Nor, say the authors, is the Machakos' experience unique: other African peoples and hot, dry places have proved highly adaptive. As their population grew, human ingenuity responded by massively increasing the power of the land to grow food. Indeed, the book argues that population pressure can release in people the spirit of innovation which ensures that they are richer, not poorer, as the pressure mounts. The authors - researchers at the Overseas Development Institute and Nairobi University - find themselves quoting with approval the work of Julian Simon, who has for years controversially suggested that high and rising populations are a force for good.

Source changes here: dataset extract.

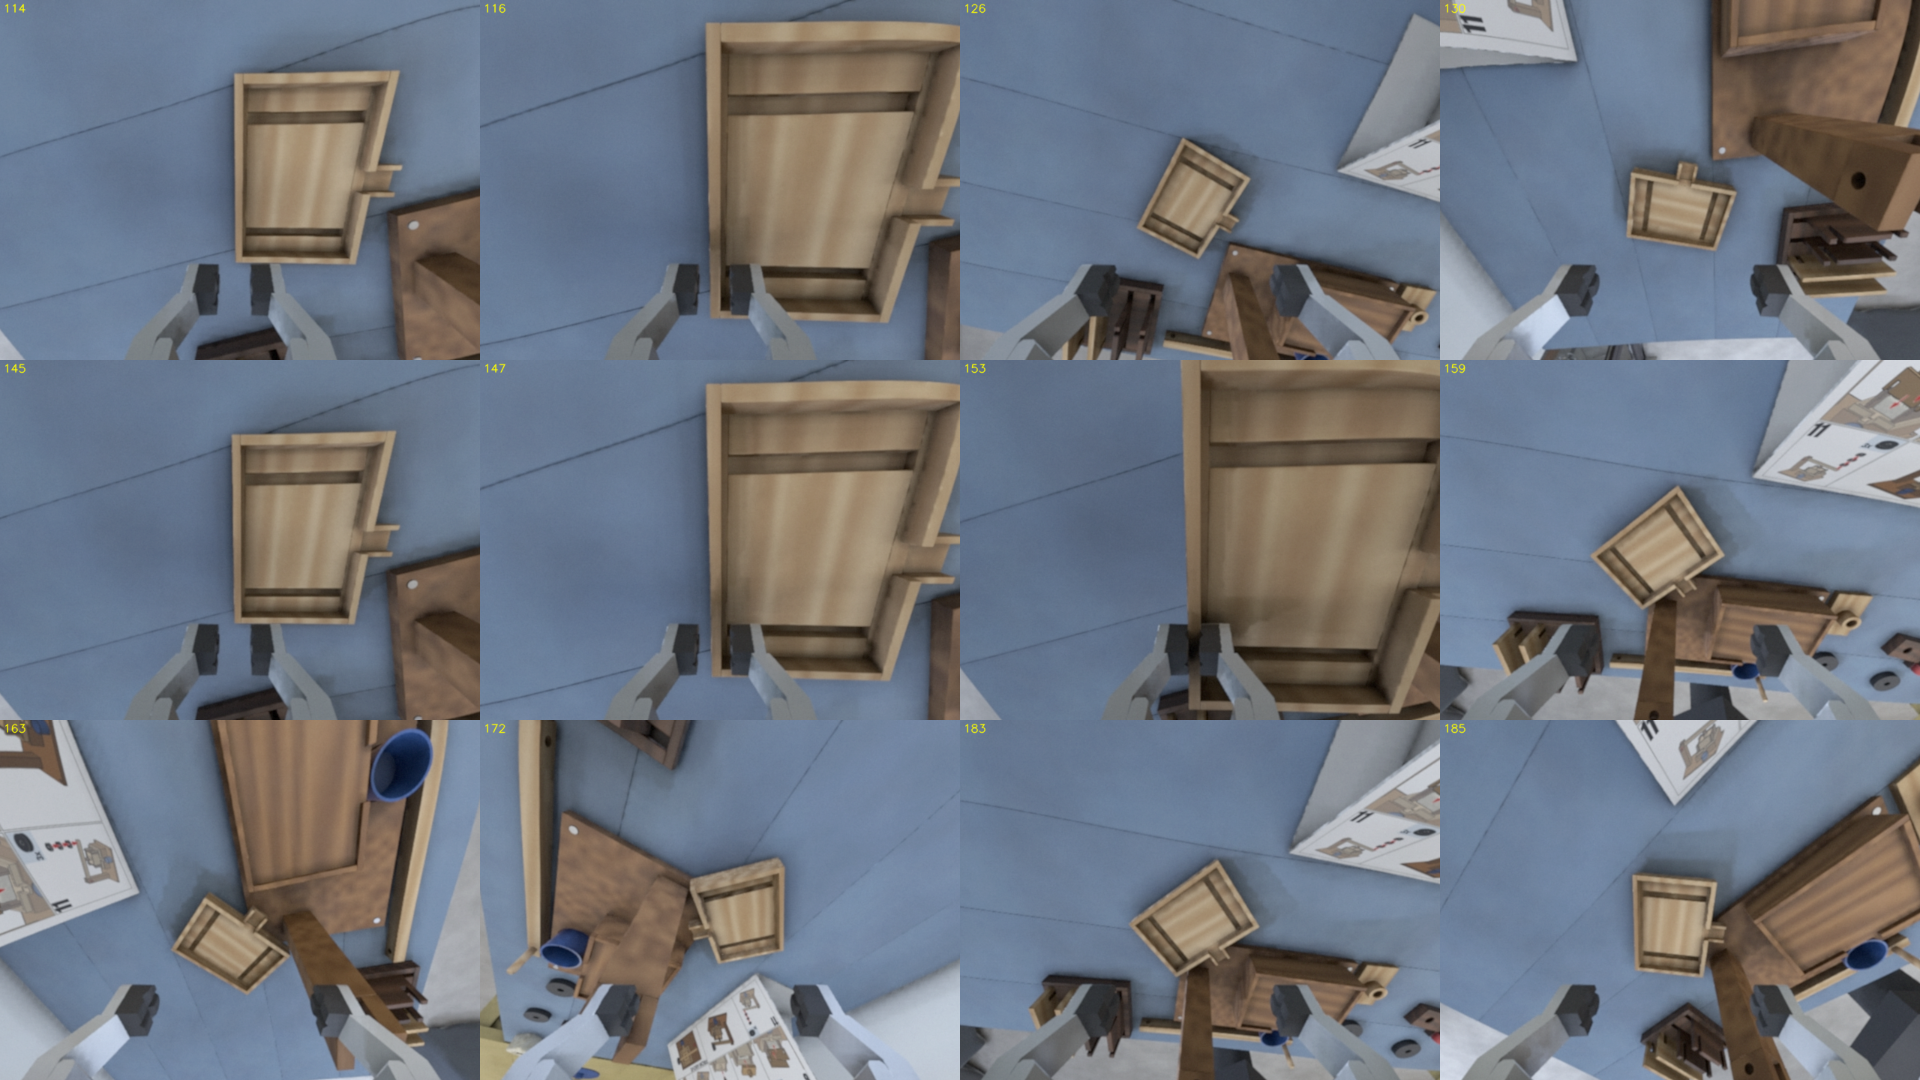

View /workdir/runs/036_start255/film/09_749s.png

This book surveys practically every factor anyone has ever considered in attacking Third World poverty. The authors remind us that native farmers are right to be cautious of innovations recommended by experts who got a good deal wrong before. Over and over, they suggest outsiders should remember to listen.

This is not new advice (Robert Chambers became famous by being eloquent on the theme), and part of the refreshing charm of this book is that it also suggests, a little unfashionably, that outsiders can be useful. Other factors that helped in Machakos were travel, which broadened many of the farmers' minds; that they got into cash-earning crops for export; that the Kenyan government didn't steal half their earnings in the name of socialism or anything else; that their land was near enough to the capital to allow people to go off and earn money in hard times; that the whole tribe and its members were secure in their landholdings.

The Akamba people remain poor. They need better roads and want electricity. They knew early on that education was the ticket to everything, not least because it allowed youngsters to gain the jobs that freed them from farming's uncertainties while enabling them to send money home to capitalise the farm improvements. The Akamba are learning fast that in the modern world having fewer children makes good sense.

I like this book so much because it says people are life-enhancers, and that, given half a chance, even dirt-poor people invest in their land. It does not decry capitalism. It celebrates decent government. It suggests that there are ways foreign aid can help poor countries. Above all, it gives us clues about how Africa can overcome its basket-case reputation. It does all this with low-key authority. It has 'classic' written all over it.